What does the Delaware Chancery Court’s Rural/Metro ruling mean for advisers to distressed companies? Did the court reach the right conclusion?

The Chancery Court’s decision references bad actors, breaches of fiduciary duty, paradoxical valuation and gratuitous staple financing, so it’s easy to dismiss the Rural/Metro case as another Machiavellian tale of banker greed. However, the moral of the story is a serious issue for professionals, especially those who advise public or distressed companies: full disclosure.

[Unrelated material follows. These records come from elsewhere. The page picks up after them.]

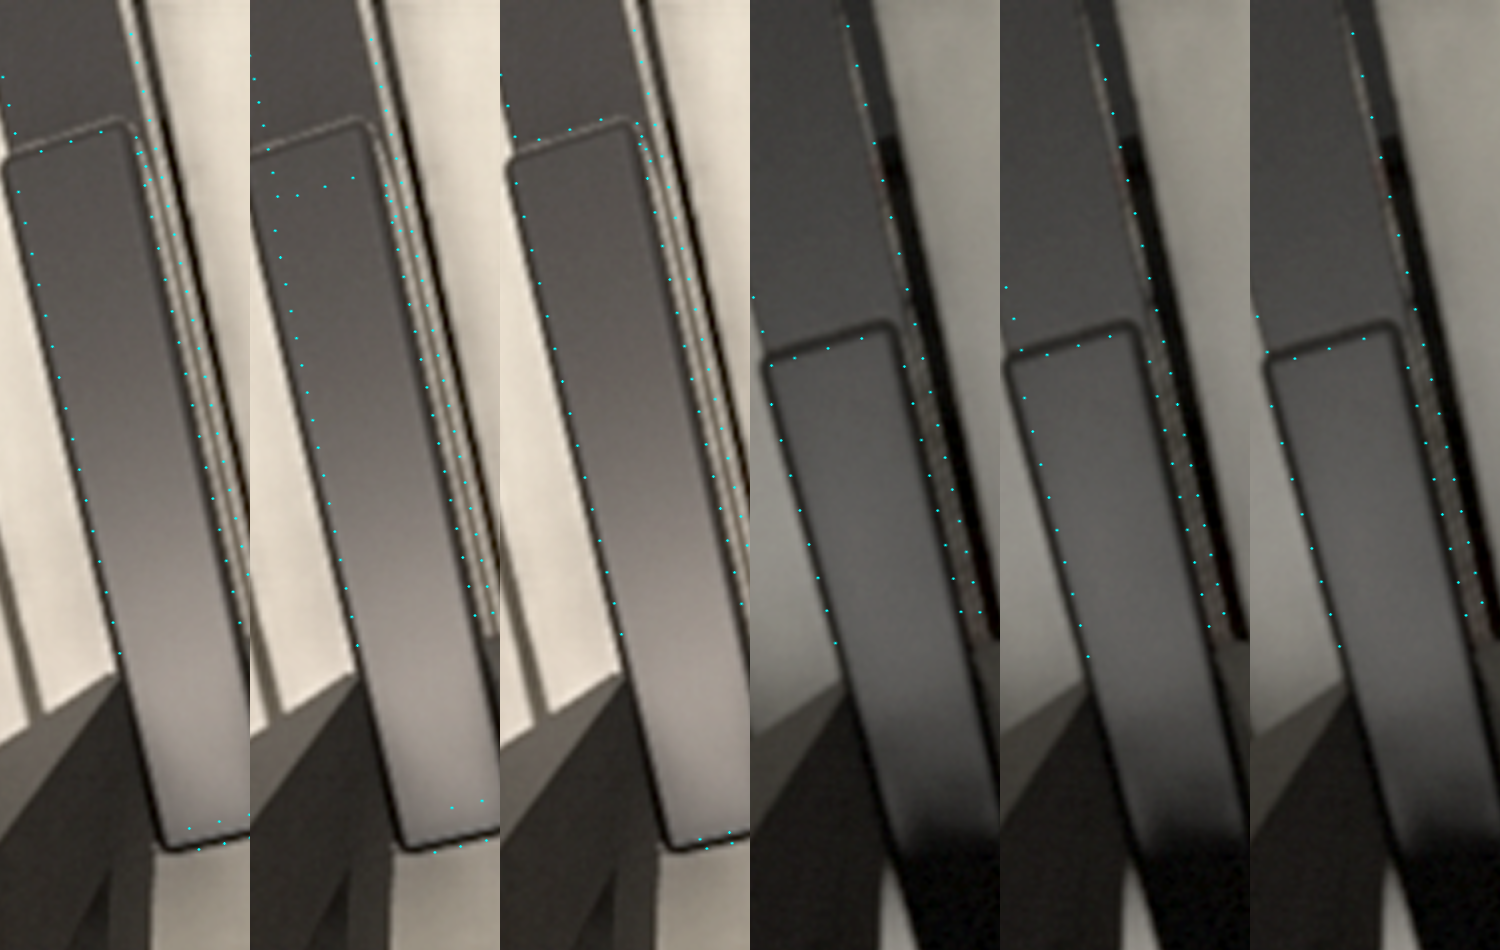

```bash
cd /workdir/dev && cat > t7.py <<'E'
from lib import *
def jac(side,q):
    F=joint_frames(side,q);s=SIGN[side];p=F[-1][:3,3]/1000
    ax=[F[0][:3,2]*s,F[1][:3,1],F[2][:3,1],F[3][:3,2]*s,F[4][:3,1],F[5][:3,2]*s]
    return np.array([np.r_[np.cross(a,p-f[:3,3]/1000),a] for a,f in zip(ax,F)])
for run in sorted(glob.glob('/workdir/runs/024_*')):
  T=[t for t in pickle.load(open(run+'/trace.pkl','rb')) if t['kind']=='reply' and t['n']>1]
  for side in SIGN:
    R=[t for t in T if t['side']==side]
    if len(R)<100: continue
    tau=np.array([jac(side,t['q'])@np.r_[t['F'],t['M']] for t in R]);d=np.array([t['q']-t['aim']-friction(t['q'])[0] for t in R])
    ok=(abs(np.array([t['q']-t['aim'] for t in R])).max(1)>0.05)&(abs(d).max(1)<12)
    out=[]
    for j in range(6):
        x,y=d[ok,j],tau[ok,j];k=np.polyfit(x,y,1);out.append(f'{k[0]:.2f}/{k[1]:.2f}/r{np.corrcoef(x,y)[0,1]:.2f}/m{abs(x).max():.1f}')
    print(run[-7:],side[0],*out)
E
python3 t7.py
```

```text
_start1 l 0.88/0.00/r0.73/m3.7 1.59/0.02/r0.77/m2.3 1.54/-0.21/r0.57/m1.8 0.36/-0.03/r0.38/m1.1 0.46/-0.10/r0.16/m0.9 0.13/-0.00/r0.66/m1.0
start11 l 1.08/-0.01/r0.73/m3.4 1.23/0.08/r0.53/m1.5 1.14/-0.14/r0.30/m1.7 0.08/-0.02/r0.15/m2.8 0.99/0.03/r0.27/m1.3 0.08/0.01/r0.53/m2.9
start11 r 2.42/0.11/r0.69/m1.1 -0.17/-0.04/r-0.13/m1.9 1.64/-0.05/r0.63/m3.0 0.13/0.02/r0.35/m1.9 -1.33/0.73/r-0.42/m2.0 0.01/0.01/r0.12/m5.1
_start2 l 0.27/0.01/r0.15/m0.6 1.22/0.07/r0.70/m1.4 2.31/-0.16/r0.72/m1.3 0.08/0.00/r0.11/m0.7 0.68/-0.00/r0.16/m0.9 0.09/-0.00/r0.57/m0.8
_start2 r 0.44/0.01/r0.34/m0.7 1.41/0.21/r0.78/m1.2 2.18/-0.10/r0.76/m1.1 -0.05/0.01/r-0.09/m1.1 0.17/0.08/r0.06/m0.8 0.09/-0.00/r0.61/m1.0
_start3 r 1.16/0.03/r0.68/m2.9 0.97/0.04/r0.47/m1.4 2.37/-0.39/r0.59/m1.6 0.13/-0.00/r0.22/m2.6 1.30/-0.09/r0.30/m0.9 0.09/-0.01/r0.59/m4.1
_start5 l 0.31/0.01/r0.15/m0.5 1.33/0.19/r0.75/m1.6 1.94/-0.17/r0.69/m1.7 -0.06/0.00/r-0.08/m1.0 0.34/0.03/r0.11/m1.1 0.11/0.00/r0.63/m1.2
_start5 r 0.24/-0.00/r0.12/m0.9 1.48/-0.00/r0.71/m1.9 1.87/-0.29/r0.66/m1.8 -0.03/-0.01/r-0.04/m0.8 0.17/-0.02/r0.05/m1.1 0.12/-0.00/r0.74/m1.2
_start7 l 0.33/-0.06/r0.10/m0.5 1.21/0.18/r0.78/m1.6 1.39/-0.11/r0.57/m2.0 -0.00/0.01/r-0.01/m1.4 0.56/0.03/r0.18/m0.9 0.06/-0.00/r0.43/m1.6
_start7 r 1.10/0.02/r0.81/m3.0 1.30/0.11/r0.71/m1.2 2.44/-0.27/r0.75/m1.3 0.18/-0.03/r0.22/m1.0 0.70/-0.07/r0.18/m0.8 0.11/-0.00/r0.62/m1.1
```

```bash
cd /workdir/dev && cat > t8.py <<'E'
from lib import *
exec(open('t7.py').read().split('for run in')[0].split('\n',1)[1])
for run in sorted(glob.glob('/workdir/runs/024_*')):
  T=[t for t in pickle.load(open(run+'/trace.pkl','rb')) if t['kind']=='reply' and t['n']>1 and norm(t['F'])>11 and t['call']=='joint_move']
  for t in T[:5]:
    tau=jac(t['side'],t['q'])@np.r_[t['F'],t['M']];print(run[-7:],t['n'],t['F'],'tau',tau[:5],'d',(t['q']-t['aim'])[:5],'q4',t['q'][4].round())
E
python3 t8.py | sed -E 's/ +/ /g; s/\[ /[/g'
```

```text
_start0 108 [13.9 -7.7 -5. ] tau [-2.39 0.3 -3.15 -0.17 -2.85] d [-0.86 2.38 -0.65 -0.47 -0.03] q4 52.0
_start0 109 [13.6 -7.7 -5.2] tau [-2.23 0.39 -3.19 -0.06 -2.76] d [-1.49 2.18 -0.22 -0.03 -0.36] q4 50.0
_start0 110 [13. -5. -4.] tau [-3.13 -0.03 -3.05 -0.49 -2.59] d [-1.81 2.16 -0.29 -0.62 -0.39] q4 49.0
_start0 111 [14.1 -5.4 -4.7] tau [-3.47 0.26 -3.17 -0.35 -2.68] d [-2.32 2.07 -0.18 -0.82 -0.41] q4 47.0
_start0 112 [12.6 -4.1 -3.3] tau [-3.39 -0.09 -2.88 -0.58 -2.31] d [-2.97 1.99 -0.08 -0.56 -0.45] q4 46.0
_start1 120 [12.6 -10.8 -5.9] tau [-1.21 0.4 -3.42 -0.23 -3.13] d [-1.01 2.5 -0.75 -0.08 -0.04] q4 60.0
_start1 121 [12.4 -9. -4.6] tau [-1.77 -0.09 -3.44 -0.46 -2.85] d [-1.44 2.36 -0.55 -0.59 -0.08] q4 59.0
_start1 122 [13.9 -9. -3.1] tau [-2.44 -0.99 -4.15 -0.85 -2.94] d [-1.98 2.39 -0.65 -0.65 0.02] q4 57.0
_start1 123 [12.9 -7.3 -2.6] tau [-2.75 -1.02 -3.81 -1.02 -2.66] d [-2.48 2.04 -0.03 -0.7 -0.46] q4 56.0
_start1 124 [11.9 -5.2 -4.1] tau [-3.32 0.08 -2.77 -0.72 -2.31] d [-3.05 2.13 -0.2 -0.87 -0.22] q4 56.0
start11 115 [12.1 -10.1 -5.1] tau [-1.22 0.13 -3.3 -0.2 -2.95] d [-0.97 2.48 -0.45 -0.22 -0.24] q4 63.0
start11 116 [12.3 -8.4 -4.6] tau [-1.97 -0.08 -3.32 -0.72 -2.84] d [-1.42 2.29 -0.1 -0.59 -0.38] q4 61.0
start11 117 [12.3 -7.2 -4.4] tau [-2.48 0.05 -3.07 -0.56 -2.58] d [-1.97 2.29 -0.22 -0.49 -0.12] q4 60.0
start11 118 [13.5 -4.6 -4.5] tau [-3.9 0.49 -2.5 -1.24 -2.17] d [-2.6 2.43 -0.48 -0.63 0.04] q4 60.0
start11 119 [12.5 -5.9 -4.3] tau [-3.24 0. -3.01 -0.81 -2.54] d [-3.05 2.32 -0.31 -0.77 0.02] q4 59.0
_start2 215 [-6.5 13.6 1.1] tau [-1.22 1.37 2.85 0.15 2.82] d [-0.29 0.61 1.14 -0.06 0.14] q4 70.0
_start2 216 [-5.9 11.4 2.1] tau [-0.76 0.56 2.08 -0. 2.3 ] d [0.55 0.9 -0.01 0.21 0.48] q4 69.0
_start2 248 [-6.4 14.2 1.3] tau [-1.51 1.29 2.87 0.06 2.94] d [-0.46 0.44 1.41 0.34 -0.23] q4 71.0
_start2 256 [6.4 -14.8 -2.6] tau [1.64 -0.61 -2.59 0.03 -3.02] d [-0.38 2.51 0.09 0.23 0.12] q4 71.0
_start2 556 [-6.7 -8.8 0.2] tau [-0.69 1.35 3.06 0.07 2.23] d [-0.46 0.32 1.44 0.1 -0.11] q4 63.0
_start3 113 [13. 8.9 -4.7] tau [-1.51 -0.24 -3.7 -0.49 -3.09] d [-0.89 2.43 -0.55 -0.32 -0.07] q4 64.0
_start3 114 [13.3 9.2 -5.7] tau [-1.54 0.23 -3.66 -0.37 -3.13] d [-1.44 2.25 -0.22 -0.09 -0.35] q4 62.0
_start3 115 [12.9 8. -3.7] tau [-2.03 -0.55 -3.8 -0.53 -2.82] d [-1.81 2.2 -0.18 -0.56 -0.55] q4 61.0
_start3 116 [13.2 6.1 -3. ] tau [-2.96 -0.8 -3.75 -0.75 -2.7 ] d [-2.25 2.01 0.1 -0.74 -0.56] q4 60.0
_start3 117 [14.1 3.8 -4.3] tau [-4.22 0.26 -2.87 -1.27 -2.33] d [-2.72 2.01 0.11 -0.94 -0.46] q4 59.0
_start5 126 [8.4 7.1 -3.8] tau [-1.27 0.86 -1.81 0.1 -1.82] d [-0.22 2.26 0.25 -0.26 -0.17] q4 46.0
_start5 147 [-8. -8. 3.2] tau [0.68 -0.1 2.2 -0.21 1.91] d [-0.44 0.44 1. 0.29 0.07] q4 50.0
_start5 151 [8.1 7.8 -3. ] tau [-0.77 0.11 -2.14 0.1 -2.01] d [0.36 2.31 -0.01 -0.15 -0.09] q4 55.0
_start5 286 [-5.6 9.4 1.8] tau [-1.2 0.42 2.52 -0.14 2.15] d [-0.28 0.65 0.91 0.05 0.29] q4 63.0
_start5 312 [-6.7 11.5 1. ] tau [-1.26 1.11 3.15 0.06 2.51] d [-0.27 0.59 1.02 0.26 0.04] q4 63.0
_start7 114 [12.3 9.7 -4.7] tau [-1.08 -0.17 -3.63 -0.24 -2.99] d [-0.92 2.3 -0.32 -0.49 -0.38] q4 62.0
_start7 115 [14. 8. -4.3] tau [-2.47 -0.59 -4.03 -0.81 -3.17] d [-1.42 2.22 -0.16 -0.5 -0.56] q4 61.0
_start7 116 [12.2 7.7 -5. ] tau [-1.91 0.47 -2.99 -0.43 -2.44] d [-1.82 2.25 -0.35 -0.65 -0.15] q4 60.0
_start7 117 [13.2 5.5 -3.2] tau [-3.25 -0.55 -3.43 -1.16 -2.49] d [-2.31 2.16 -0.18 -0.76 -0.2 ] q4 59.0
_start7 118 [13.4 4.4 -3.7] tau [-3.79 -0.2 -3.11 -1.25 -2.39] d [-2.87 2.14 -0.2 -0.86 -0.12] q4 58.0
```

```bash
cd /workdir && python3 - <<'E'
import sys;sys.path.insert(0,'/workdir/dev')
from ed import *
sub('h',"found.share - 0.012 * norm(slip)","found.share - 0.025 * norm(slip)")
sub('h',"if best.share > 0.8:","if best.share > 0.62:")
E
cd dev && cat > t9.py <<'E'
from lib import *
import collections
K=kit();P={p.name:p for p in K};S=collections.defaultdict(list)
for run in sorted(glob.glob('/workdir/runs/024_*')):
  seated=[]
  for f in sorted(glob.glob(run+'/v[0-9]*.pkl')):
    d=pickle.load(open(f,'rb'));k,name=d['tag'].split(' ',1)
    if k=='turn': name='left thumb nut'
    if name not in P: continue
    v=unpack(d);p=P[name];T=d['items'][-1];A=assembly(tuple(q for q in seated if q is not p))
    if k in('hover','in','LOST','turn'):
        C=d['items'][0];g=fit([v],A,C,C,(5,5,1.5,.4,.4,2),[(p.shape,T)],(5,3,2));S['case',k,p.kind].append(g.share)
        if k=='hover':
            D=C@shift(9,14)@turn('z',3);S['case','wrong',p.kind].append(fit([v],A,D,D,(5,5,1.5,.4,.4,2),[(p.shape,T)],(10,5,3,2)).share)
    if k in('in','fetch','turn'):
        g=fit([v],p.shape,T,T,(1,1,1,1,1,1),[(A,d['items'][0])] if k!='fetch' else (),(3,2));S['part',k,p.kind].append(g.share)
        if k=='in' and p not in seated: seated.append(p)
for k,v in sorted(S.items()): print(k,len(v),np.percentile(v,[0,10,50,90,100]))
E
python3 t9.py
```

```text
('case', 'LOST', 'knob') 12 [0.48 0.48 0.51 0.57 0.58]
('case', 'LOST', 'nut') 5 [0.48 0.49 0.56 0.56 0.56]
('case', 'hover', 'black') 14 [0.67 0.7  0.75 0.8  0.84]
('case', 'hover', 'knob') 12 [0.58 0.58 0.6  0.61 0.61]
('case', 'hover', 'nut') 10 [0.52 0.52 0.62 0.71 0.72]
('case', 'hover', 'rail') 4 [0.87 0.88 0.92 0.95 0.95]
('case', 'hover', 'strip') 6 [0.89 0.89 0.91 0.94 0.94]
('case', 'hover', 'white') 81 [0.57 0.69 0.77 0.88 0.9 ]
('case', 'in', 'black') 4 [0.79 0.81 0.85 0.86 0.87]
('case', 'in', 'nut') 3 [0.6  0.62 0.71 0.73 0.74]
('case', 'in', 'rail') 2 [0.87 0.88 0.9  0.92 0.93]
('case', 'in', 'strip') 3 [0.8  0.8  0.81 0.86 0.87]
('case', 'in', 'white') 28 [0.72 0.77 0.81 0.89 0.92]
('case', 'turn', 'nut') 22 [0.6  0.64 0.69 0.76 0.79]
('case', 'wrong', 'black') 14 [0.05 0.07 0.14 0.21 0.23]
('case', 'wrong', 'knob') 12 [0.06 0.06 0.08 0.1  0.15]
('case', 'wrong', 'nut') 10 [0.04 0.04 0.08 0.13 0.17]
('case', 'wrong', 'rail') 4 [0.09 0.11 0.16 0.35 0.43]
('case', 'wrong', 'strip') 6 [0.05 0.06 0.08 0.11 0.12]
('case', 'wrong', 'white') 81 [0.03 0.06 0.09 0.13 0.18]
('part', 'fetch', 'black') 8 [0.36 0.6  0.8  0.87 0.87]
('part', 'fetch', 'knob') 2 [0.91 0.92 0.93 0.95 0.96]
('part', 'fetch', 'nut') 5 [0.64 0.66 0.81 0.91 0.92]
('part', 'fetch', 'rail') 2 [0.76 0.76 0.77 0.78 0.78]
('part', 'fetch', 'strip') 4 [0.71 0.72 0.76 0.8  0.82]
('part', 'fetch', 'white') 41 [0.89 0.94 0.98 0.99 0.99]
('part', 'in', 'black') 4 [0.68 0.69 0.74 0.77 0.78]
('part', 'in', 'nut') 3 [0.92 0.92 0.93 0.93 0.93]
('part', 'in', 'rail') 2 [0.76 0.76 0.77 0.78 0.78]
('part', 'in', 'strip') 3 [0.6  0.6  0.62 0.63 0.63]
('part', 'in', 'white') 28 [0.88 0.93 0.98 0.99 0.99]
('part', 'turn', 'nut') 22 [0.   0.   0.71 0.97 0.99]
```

In the Rural/Metro case, the sell-side adviser failed to disclose that its lending group was seeking to provide acquisition financing for the buyer. This lack of complete disclosure was the key culpable act in a case full of bad facts. A flawed sale process pursued by special committee members with pecuniary interests, a string of discomfiting emails and inadequate disclosure by the sell-side adviser resulted in the Chancery Court’s admonishment that general acknowledgements in engagement letters aren’t the same as full disclosure. The exculpatory provisions authorized by Delaware General Corporation Law do not extend to parties accused of aiding and abetting breaches of fiduciary duties, so the Court’s literal interpretation of the statute covered only the directors and left the advisers exposed.

While there is no per se rule that a sell-side adviser’s firm cannot finance the acquisition of the adviser’s client, the need for full and complete disclosure is clear and unambiguous. Undisclosed conflicts can negate the business judgment rule and pose major transaction risk in all deals, but advisers to distressed companies need to be even more vigilant considering the sensitive circumstances of their engagements.

Advisers to distressed companies must be completely disinterested—a requirement under the Bankruptcy Code—in all matters whether in an insolvency proceeding or not. The scrutiny of advisers in both healthy and distressed transactions will increase as the courts continue to take a dim view of conflicts of interest, whether those conflicts are potential or intentionally undisclosed.

J. Scott Victor is a founding partner and managing director of investment banking firm SSG Capital Advisors LLC and a member of the Turnaround Management Association’s global board of trustees.

Bankruptcy Beat readers, should there be more stringent rules regarding the roles advisers can play on a deal, or is the requirement to disclose multiple roles sufficient?